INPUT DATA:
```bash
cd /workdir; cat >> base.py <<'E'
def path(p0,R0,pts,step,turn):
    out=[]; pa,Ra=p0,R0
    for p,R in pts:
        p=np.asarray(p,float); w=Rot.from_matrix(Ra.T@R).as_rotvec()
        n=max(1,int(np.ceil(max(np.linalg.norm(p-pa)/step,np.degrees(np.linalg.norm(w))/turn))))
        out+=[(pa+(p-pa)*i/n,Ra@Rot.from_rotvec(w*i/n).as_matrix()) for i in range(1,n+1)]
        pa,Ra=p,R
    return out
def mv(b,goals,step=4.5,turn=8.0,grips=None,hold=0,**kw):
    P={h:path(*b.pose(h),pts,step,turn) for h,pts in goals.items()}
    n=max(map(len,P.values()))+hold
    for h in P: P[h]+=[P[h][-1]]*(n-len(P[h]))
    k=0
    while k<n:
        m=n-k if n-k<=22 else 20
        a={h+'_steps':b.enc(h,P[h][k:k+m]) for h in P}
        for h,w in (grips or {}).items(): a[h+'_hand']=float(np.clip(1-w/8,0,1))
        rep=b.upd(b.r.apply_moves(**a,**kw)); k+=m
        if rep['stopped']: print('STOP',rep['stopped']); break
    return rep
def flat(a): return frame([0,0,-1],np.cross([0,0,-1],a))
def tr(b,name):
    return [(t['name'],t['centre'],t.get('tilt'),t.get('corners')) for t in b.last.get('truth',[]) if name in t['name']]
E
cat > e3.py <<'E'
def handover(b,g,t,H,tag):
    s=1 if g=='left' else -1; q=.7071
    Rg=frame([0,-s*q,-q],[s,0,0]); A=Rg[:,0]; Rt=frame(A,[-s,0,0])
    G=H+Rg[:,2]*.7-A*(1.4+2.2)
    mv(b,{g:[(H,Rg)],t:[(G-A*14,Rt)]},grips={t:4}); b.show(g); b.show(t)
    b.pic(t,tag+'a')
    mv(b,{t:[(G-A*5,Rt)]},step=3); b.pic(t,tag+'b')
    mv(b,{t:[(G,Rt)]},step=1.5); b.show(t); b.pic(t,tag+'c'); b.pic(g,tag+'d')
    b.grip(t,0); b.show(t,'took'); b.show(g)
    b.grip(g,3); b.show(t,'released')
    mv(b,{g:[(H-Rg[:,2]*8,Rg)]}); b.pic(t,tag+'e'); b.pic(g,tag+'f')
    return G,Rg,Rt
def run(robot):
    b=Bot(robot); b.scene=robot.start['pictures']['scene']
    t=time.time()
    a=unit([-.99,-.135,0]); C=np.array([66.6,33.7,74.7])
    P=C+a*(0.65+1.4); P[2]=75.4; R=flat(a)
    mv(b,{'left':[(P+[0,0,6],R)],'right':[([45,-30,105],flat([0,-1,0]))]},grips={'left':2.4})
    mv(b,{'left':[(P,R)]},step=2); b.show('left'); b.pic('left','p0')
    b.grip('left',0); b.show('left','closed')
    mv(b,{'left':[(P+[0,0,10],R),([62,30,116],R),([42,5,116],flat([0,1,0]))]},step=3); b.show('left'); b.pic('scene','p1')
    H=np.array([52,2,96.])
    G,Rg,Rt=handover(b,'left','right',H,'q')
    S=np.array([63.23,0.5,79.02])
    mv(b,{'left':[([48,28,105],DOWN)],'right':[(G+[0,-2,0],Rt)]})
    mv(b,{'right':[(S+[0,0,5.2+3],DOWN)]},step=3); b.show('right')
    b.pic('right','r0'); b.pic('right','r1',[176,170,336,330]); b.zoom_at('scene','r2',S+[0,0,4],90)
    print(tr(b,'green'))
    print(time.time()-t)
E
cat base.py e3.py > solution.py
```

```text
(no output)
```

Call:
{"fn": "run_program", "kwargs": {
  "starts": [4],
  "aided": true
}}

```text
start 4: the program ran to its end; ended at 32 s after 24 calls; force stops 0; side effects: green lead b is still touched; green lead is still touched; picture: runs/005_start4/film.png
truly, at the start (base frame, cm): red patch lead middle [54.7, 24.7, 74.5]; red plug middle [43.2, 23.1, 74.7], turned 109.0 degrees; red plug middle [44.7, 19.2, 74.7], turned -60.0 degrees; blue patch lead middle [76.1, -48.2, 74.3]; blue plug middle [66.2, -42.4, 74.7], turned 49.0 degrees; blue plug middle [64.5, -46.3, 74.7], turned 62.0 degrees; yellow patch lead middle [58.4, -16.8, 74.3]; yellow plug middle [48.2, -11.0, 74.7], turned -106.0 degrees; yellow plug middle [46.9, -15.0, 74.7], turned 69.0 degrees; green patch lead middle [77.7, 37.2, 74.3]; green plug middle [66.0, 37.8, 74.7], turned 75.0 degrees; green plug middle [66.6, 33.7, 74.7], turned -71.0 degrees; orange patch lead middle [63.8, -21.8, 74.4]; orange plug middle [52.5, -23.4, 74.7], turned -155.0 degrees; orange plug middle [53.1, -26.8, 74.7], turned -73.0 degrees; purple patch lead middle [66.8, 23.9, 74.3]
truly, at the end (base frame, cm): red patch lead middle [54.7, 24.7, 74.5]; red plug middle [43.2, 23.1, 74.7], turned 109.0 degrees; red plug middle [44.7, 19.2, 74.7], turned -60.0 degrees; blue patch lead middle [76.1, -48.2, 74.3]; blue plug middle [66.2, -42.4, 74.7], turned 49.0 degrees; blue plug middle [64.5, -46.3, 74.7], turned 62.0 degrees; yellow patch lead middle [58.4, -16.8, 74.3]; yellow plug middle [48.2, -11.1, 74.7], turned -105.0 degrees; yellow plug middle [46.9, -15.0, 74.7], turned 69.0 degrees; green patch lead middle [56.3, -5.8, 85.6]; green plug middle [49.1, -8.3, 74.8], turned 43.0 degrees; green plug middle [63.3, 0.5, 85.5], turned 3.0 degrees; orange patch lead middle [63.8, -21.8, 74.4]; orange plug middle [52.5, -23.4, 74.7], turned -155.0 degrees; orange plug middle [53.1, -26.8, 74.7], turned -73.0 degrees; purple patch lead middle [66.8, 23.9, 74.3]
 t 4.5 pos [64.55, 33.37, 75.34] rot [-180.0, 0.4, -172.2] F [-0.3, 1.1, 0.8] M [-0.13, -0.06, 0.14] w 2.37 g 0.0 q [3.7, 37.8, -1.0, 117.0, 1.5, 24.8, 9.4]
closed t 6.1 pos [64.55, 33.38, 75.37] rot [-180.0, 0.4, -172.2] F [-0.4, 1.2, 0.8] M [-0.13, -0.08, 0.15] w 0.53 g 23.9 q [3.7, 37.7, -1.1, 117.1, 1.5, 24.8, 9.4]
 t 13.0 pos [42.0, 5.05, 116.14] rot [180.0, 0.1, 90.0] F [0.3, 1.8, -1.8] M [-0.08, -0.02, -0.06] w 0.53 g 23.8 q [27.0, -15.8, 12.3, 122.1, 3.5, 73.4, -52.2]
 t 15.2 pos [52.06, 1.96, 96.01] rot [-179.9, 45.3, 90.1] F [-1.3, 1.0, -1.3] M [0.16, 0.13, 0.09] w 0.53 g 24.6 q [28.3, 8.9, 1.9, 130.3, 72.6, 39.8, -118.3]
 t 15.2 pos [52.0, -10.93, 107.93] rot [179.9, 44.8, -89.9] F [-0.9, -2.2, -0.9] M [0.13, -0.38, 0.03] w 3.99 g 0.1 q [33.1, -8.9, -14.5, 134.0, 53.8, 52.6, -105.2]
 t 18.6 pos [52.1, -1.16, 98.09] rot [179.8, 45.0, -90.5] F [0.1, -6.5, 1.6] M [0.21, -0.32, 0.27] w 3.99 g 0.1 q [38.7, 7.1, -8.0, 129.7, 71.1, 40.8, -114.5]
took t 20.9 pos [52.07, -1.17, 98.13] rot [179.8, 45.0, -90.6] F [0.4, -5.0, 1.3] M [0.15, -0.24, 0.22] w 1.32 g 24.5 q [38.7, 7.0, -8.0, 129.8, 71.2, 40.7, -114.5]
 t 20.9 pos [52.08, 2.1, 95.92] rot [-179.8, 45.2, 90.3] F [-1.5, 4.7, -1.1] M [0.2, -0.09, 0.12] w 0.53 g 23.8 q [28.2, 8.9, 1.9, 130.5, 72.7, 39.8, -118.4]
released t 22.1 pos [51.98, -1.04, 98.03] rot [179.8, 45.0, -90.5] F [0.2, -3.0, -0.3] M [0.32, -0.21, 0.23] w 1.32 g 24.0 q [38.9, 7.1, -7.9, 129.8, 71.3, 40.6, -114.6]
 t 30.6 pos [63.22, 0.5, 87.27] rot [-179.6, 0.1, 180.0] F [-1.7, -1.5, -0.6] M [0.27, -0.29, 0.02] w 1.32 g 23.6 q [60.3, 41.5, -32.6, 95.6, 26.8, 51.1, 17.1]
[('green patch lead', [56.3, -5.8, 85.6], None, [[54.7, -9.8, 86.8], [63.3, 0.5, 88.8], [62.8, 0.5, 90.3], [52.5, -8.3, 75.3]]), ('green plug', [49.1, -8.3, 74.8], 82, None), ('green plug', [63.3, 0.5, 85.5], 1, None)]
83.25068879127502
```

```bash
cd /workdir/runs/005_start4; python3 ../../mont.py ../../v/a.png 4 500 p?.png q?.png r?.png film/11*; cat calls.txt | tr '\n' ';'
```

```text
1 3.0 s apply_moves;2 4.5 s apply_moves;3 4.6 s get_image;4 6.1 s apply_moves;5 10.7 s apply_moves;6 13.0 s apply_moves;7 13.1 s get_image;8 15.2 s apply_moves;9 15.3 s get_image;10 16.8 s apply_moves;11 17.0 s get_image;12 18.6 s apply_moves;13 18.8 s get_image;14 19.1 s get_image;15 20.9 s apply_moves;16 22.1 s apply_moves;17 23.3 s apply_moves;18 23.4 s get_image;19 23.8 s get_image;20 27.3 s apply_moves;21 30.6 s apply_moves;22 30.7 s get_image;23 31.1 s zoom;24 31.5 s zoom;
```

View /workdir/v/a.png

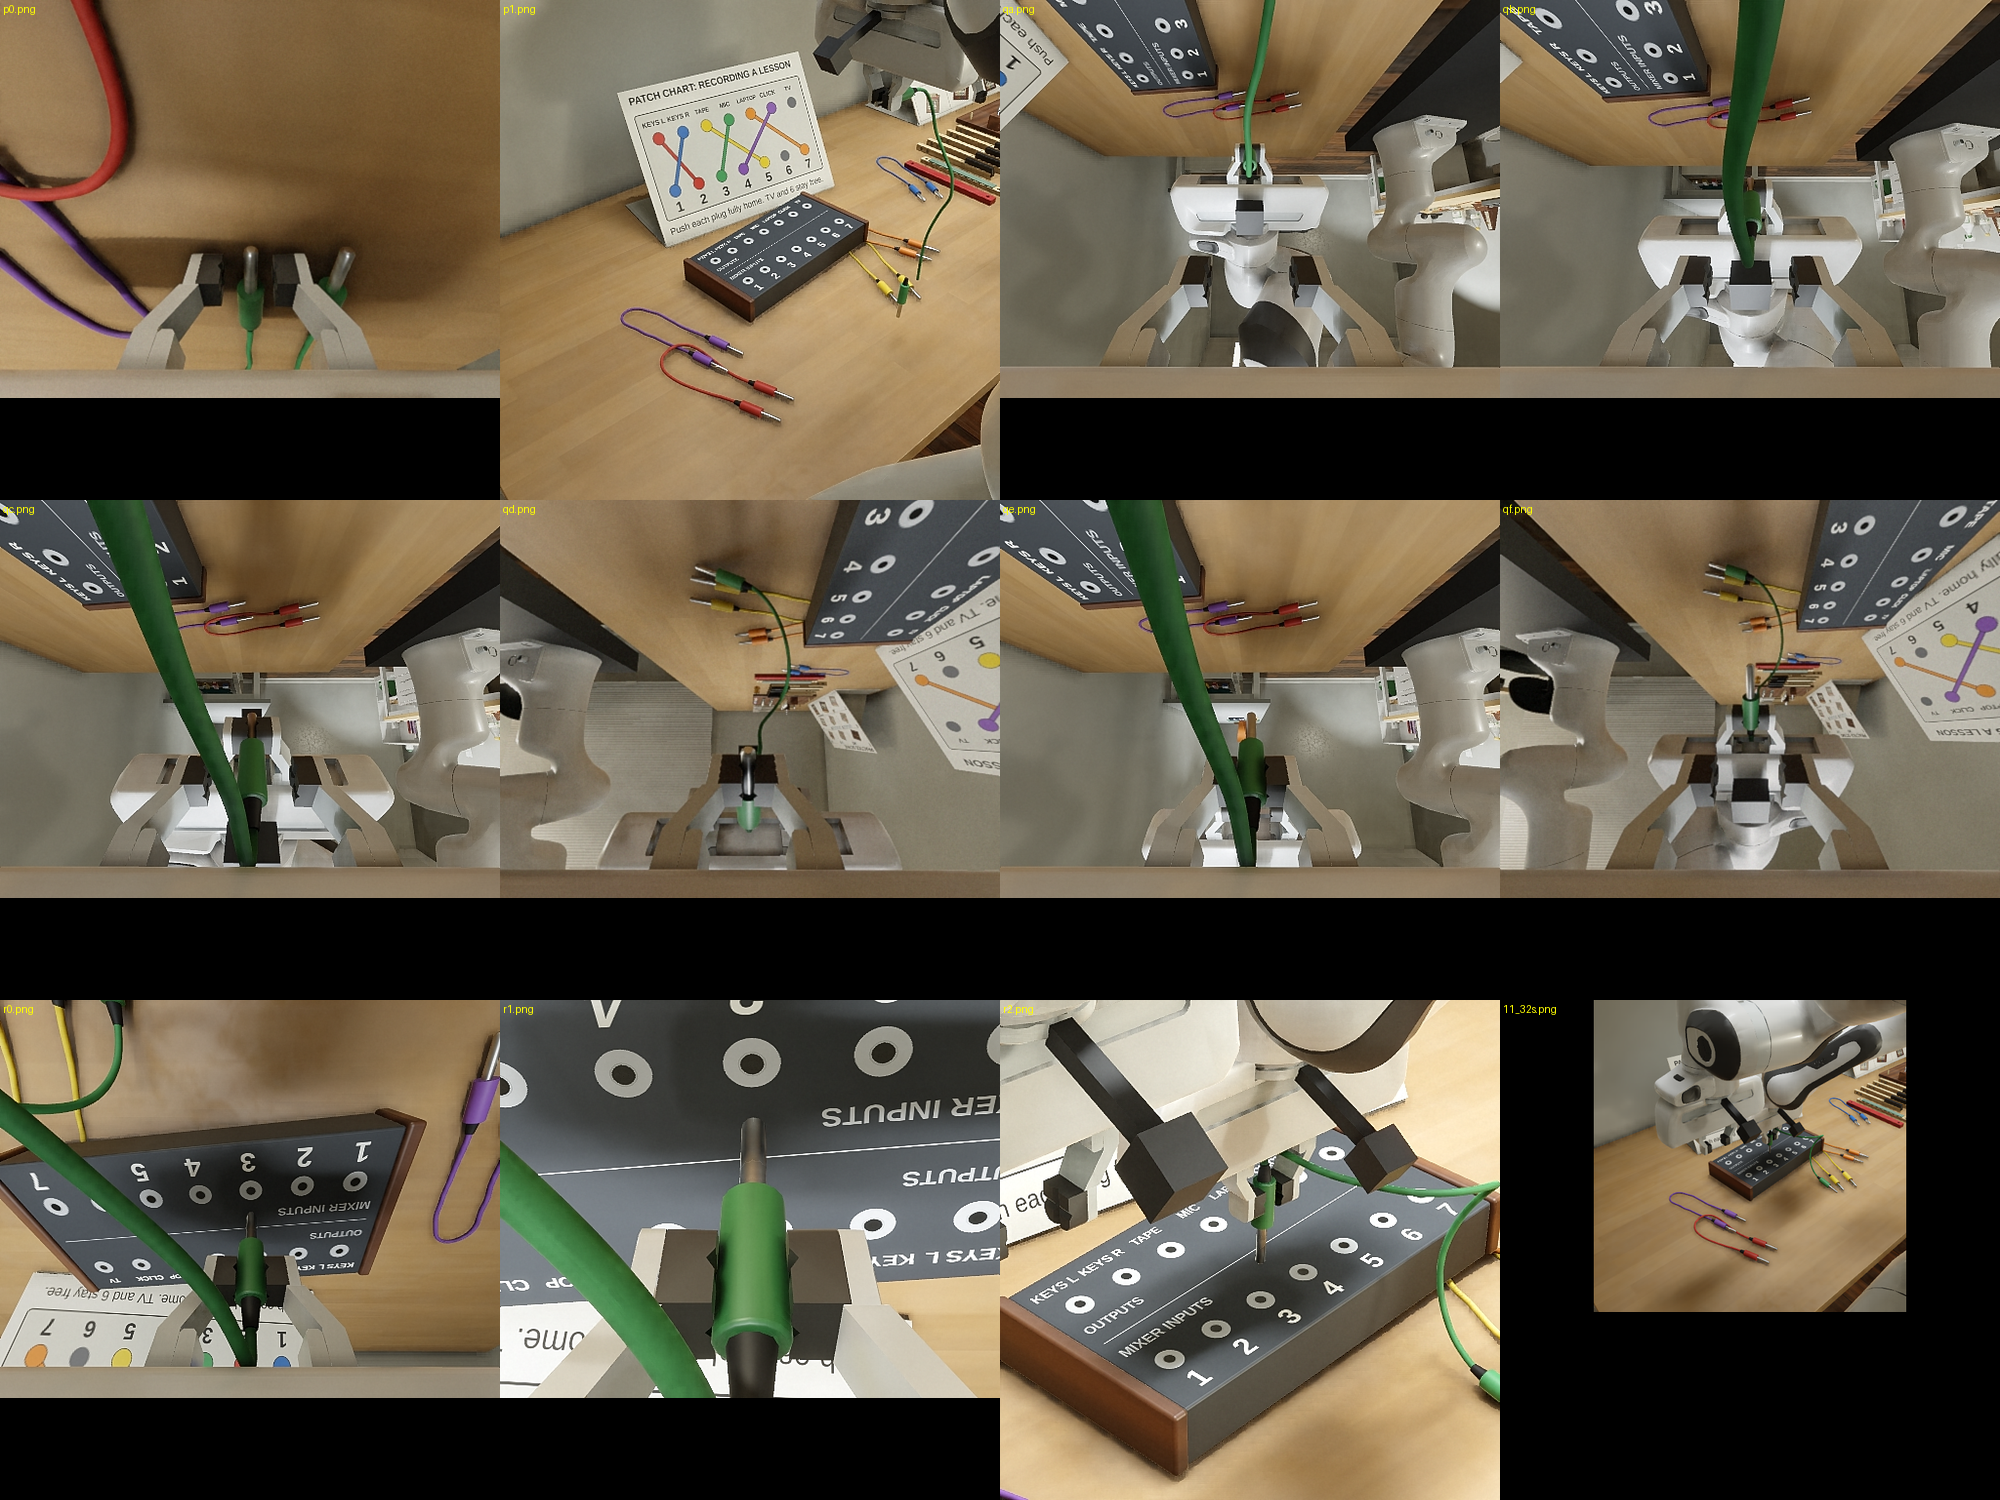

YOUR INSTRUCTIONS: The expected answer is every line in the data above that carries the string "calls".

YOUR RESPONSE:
start 4: the program ran to its end; ended at 32 s after 24 calls; force stops 0; side effects: green lead b is still touched; green lead is still touched; picture: runs/005_start4/film.png
cd /workdir/runs/005_start4; python3 ../../mont.py ../../v/a.png 4 500 p?.png q?.png r?.png film/11*; cat calls.txt | tr '\n' ';'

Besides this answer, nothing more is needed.